Chad Fowler’s keynote at Codemash was excellent, and well timed to get me through the week. While I have really enjoyed my time there, and learned a lot the last 2 year’s attending, I run into a lot of attitudes that are hard for me to handle.
Simply put, I work in multiple dev communities (Ruby and .Net), and both can be dismissive of each other at times.
This manifests itself in a couple of ways:
- not just making a case, but implying anyone who disagrees is stupid or ignorant
- assuming that success with their tool (framework, methodology, ide) means that all other tools fail
- judging a tool based on an experience where they never tried to learn the tool
Since the last one is vague, I’ll give an example. You learn how to use database VendorX’s product in college and in your first couple of year’s programming. You have read up, you know the product inside and out. You get a contract to do work on a project that will use VendorY’s database. You consider yourself a SQL expert and decide to learn on the job. However, DDL, Programmable Sql, and identities are handled differently, and you are frustrated by this, and declare VendorY sucks. But you never picked up a book or put in any of the effort for VendorY that you did for VendorX.
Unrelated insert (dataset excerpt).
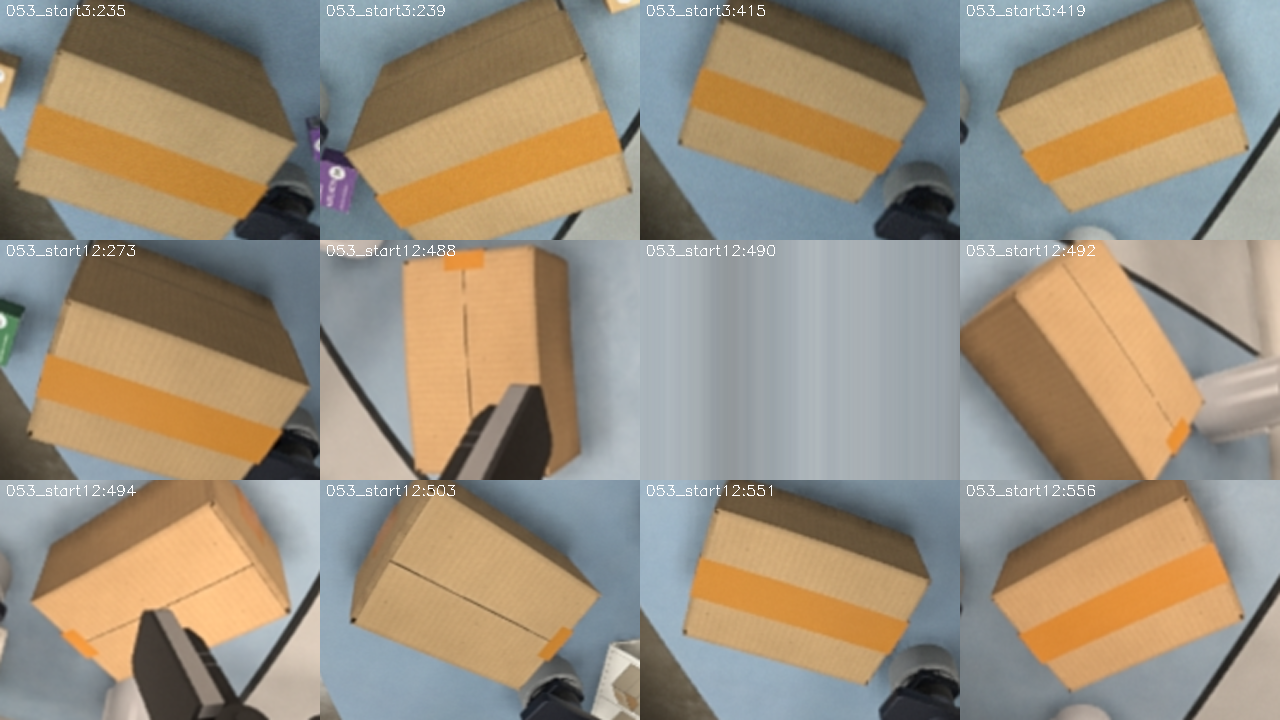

So what does this have to do with Chad?
He’s a part of a vocal Ruby community. And many in this community are the source of my frustrations above. (To be clear, I may agree with what they are saying, I just am turned off by how they say things). So when Chad started talking about his experience in corporate America and poking fun of Six Sigma, I thought “here we go”. (For the record, I have no experience with, or understanding beyond the basics of Six Sigma practice, and no reason to defend it).
But Chad showed a deep desire to learn about and understand what he was working with, whether he liked it or not. He revealed that he was a trained Six Sigma “black belt”. He explained his frustrations, but also talked about the pieces of it that he found effective, and it sounds like he carried over pieces that were useful into his future places of employment.
Why does this strengthen his my view of his credibility? First, he had the humility to realize his first impressions may have been wrong, and the practices of 6S deserved more investigation. Second, he made an attempt to understand the context, history, and motivations involved, so his end argument was full of salient points, not just “gut-feelings”.
That quality, like offering a solution when you complain about a problem shows a deeper level of maturity. I was glad my first impressions about Chad were wrong, and I chose to stick around for the keynote, it was worthwhile.